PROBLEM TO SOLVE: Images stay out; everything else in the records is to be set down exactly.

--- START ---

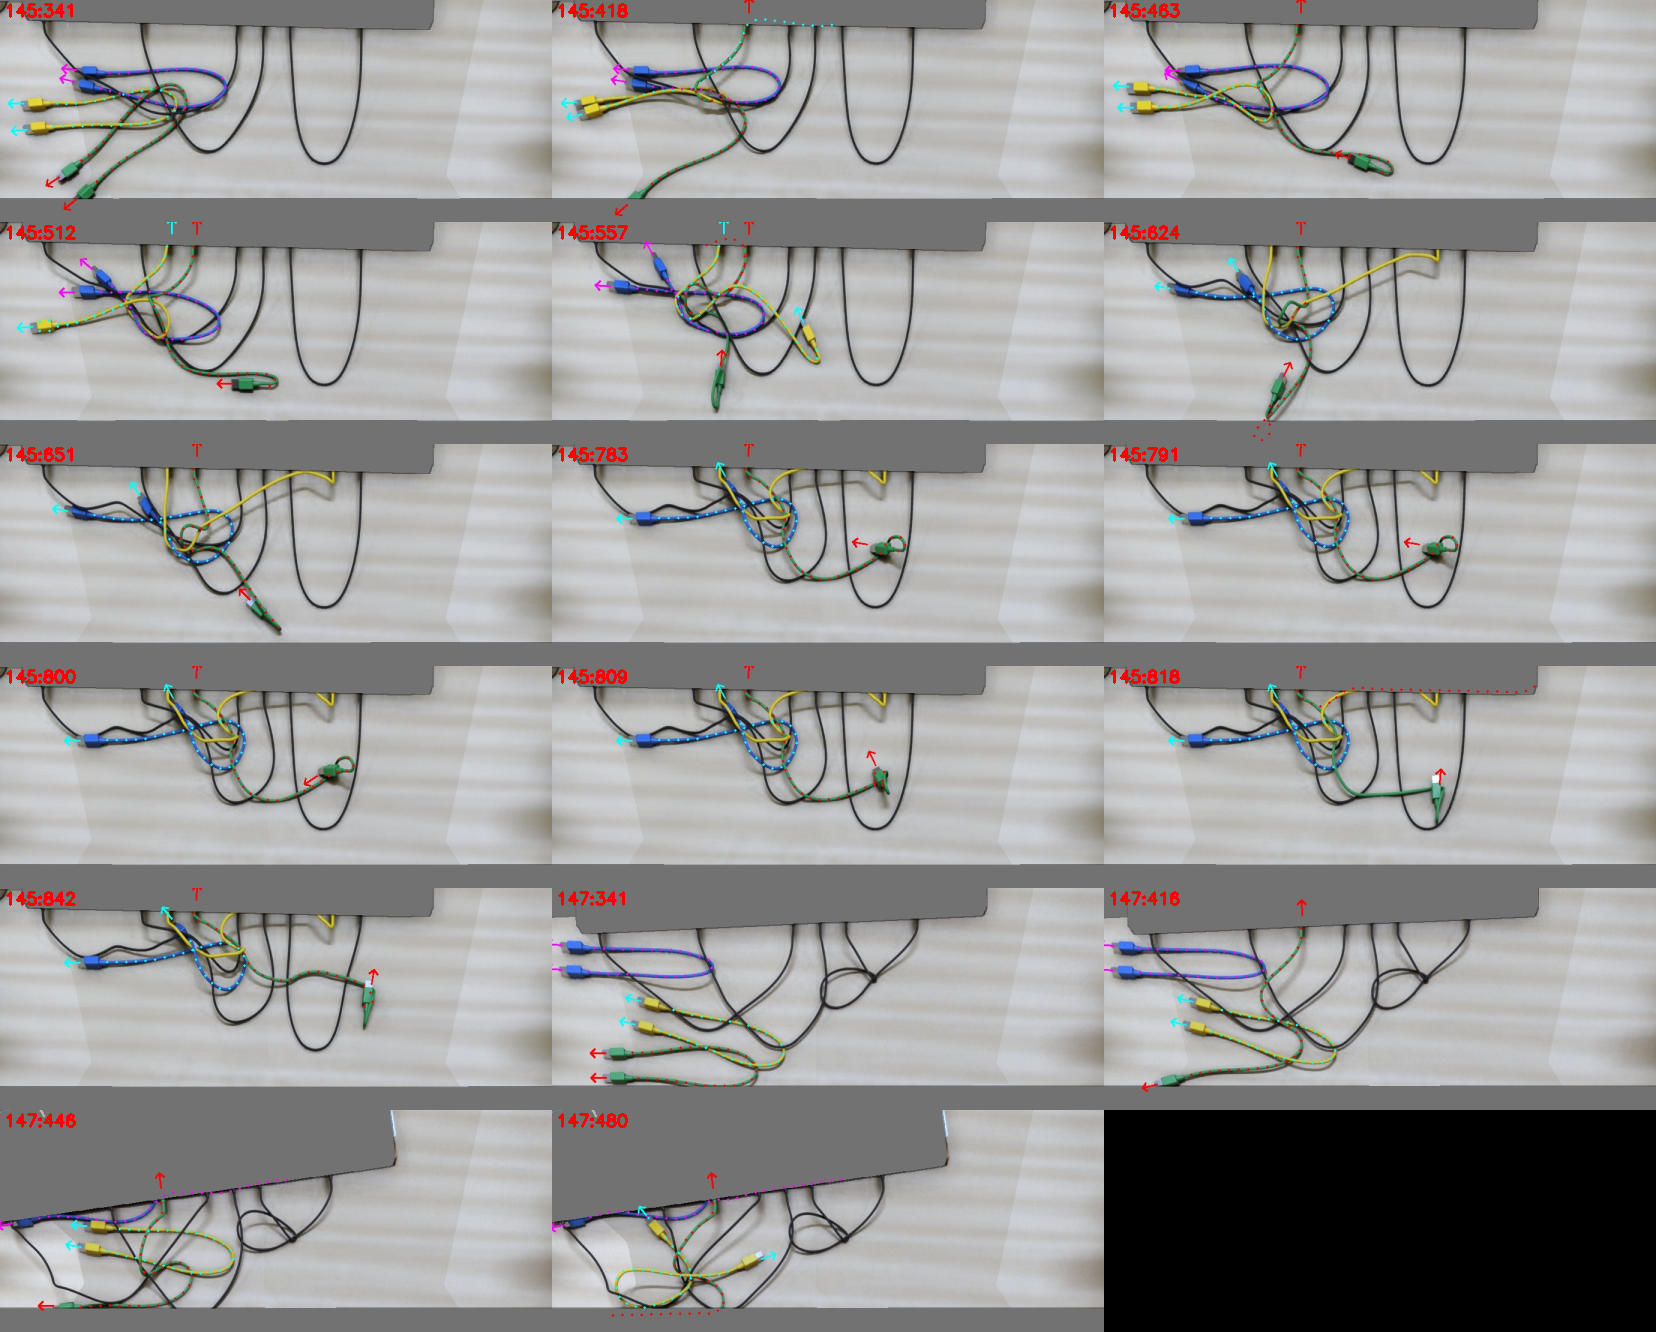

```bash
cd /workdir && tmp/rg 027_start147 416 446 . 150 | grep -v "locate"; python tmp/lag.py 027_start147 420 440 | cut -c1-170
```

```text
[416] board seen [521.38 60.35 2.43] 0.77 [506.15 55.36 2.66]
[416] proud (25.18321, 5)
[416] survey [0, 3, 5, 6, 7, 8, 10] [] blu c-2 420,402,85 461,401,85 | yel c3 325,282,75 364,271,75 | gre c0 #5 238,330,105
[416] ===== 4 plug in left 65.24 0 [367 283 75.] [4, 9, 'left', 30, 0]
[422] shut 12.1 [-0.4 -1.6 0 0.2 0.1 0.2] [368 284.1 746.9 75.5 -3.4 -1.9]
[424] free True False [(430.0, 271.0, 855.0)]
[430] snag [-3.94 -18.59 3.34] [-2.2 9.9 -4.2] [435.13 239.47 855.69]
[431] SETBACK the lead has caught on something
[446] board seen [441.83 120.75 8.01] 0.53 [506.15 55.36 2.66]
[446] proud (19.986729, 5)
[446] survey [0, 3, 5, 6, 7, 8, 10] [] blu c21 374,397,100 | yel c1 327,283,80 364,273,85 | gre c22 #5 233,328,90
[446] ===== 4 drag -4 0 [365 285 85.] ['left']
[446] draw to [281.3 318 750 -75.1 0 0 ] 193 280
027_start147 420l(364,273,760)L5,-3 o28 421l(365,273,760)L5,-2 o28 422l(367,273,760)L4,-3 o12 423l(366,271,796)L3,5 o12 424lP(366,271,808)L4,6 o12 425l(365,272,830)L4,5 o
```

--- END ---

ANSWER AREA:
```bash
cd /workdir && tmp/rg 027_start147 416 446 . 150 | grep -v "locate"; python tmp/lag.py 027_start147 420 440 | cut -c1-170
```

```text
[416] board seen [521.38 60.35 2.43] 0.77 [506.15 55.36 2.66]
[416] proud (25.18321, 5)
[416] survey [0, 3, 5, 6, 7, 8, 10] [] blu c-2 420,402,85 461,401,85 | yel c3 325,282,75 364,271,75 | gre c0 #5 238,330,105
[416] ===== 4 plug in left 65.24 0 [367 283 75.] [4, 9, 'left', 30, 0]
[422] shut 12.1 [-0.4 -1.6 0 0.2 0.1 0.2] [368 284.1 746.9 75.5 -3.4 -1.9]
[424] free True False [(430.0, 271.0, 855.0)]
[430] snag [-3.94 -18.59 3.34] [-2.2 9.9 -4.2] [435.13 239.47 855.69]
[431] SETBACK the lead has caught on something
[446] board seen [441.83 120.75 8.01] 0.53 [506.15 55.36 2.66]
[446] proud (19.986729, 5)
[446] survey [0, 3, 5, 6, 7, 8, 10] [] blu c21 374,397,100 | yel c1 327,283,80 364,273,85 | gre c22 #5 233,328,90
[446] ===== 4 drag -4 0 [365 285 85.] ['left']
[446] draw to [281.3 318 750 -75.1 0 0 ] 193 280
027_start147 420l(364,273,760)L5,-3 o28 421l(365,273,760)L5,-2 o28 422l(367,273,760)L4,-3 o12 423l(366,271,796)L3,5 o12 424lP(366,271,808)L4,6 o12 425l(365,272,830)L4,5 o
```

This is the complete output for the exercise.